It’s been two days since the carbon tax was introduced, and already the Federal Government is in defensive mode, arguing why its latest tax is a good investment and why small businesses don’t have to worry.

But SMEs certainly do have a reason to be alarmed. According to an AIG survey, 44% of construction businesses, 40% of services businesses and 40% of manufacturing businesses said they intend on raising prices.

It’s enough to make any small business worried, not to mention the rising energy costs. So we’ve put together a handy guide with seven tips on how to save money in preparation for the tax:

1. Renegotiate your energy contract

Energy prices are going to rise, there’s no doubt about it. That’s not just because of the carbon tax, but you definitely can use it to leverage a new contract with your energy suppliers. Even if you can swing a 5% discount, that will buffer you against some of the change and give you some breathing room.

2. Don’t accept price increases from suppliers without their word

Suppliers across the country will no doubt attempt to increase prices in the next few weeks but you shouldn’t just accept new costs without question. Get your suppliers on the phone, and get them to justify any type of increase, even if it’s as small as 1%. Ask them to substantiate the cost, and make sure you aren’t getting ripped off.

The Australian Competition and Consumer Commission is investigating any claims of dodgy increases – you should submit a report if you think anything’s amiss.

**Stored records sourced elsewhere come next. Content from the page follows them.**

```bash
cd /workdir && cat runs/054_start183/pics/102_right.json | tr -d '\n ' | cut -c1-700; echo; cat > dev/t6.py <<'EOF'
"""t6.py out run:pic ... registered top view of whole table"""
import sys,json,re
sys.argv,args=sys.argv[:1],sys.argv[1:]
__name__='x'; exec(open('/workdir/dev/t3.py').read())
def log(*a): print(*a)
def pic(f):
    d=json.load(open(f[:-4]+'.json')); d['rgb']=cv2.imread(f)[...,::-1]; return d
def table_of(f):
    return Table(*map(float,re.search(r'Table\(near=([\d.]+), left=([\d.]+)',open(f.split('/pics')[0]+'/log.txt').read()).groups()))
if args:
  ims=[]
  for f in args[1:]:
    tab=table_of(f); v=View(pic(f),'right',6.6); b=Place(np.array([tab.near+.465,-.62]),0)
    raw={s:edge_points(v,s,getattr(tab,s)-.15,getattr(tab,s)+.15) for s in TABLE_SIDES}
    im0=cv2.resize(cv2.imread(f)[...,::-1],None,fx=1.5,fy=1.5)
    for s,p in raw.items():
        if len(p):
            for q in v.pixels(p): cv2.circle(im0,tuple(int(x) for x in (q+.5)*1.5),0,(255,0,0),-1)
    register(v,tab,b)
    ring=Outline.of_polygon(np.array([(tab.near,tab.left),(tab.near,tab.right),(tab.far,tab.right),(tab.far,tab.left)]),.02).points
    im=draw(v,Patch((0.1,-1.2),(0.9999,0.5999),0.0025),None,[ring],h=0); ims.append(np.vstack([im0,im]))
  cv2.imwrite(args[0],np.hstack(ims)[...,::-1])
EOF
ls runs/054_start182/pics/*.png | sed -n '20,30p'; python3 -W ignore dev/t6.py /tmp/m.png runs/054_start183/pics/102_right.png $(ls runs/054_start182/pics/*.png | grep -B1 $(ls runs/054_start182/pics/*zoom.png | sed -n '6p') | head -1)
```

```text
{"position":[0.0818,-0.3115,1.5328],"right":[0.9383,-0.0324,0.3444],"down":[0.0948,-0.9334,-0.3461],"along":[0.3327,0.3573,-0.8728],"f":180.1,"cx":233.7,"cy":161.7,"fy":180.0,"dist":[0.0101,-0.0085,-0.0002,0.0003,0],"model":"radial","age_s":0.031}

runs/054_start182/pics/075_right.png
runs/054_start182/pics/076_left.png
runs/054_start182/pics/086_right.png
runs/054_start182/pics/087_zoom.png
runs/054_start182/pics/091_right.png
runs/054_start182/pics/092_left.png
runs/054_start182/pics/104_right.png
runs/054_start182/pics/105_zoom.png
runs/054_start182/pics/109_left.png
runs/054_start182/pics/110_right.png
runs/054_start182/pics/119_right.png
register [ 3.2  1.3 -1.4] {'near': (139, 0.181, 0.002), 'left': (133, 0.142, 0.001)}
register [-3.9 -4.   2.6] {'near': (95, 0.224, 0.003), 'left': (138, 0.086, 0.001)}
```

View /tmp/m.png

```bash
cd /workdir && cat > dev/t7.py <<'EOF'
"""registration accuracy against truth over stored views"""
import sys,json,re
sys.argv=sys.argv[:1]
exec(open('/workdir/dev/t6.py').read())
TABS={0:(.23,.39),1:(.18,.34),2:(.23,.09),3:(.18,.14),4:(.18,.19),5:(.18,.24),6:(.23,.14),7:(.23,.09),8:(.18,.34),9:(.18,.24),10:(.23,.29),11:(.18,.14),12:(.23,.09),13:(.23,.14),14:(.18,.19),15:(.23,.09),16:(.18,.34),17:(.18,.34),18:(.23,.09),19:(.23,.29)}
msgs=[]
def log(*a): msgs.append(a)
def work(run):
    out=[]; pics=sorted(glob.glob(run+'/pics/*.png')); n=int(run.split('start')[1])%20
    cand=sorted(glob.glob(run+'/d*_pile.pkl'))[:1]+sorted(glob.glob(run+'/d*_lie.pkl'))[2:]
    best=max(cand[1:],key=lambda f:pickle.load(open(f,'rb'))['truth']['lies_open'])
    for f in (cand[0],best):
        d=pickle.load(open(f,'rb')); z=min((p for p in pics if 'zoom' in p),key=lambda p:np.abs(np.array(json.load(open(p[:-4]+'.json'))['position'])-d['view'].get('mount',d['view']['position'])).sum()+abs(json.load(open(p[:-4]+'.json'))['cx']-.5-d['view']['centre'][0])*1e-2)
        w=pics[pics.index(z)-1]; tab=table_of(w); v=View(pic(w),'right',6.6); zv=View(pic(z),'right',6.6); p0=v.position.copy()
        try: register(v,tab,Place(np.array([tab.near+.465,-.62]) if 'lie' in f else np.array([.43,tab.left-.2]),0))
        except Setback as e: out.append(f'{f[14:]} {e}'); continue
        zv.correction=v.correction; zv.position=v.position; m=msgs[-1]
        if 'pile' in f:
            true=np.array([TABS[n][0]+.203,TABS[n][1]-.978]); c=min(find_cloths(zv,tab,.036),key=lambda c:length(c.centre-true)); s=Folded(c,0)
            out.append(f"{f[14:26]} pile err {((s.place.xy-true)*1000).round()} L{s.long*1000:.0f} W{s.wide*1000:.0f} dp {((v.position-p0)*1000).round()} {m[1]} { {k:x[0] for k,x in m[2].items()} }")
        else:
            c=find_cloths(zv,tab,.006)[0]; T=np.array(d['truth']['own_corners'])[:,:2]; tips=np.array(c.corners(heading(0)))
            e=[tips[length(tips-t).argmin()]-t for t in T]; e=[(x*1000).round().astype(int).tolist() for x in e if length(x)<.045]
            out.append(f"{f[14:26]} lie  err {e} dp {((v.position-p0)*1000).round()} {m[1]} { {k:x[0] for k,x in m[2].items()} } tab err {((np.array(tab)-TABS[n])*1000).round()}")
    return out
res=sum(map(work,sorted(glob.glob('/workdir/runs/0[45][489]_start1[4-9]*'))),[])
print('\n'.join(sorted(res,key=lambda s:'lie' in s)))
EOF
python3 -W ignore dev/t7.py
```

3. Set some contracts in place

Think about setting up some contracts with your suppliers. That means you’ll be given a little bit more certainty and at least allow you to prepare in advance for any price increases.

4. Take a look at moving

This isn’t an easy one at all, but if you find that your current offices are letting you down, then you should look at moving. Plenty of new buildings are built to higher standards for energy efficiency, and you could save yourself a lot of money if you end up moving.

It’s a costly endeavour, and you should really do it if you have the cash and it’s going to save you a fair amount, but it’s still something to think about.

5. Get more efficient!

There are plenty more energy-efficient technologies you can use to save money. Light bulbs are a big category, and there are a range of different types you can buy. Computers are another, where there are all sorts of different monitors and desktops that use less power. Shop around and see what you can find.

Also, if your office contains a fridge, then make sure it’s always about three quarters full. It won’t strain and use as much energy.

You may need to call in a consultant for this one, but it’ll be worth it. You may find that you need some simple upgrades to your lighting or electricity that will save you hundreds.

6. Introduce some company policies

There are actually plenty of savings you might be able to find within your business if you just looked a little harder. However, that may mean you have to introduce some strict policies when before, you didn’t necessarily have any guidelines.

For instance, turning off computers. There are plenty of businesses which leave their desktops on overnight, draining unnecessary power. Having staff turn them off every night when they leave helps save power, and it adds up.

You should also see if your electricity set-up is as efficient as it could be. If one area of your office is using a lot of power boards, then you may be draining more electricity than usual.

Many offices have a television, and sometimes they even keep it on overnight. Make it a policy to turn it off when the last person leaves – and that goes for the lights as well.

You don’t necessarily need to use air conditioning every time it’s really hot. Invest in some floor fans and see how that works out.

All these changes mean you may have to draw up an official policy telling staff when they should or shouldn’t turn on certain devices, but it’ll eventually save you money. And every little bit counts.

7. Investigate government assistance

There’s a lot of assistance on offer from the federal and state governments. For instance, businesses using up to $20,000 in electricity per year or that have up to 10 employees can get a 50% rebate on an energy assessment plan that’s aimed at introducing more efficiency. That can cover a number of areas including heating, ventilation, air conditioners, or insulation.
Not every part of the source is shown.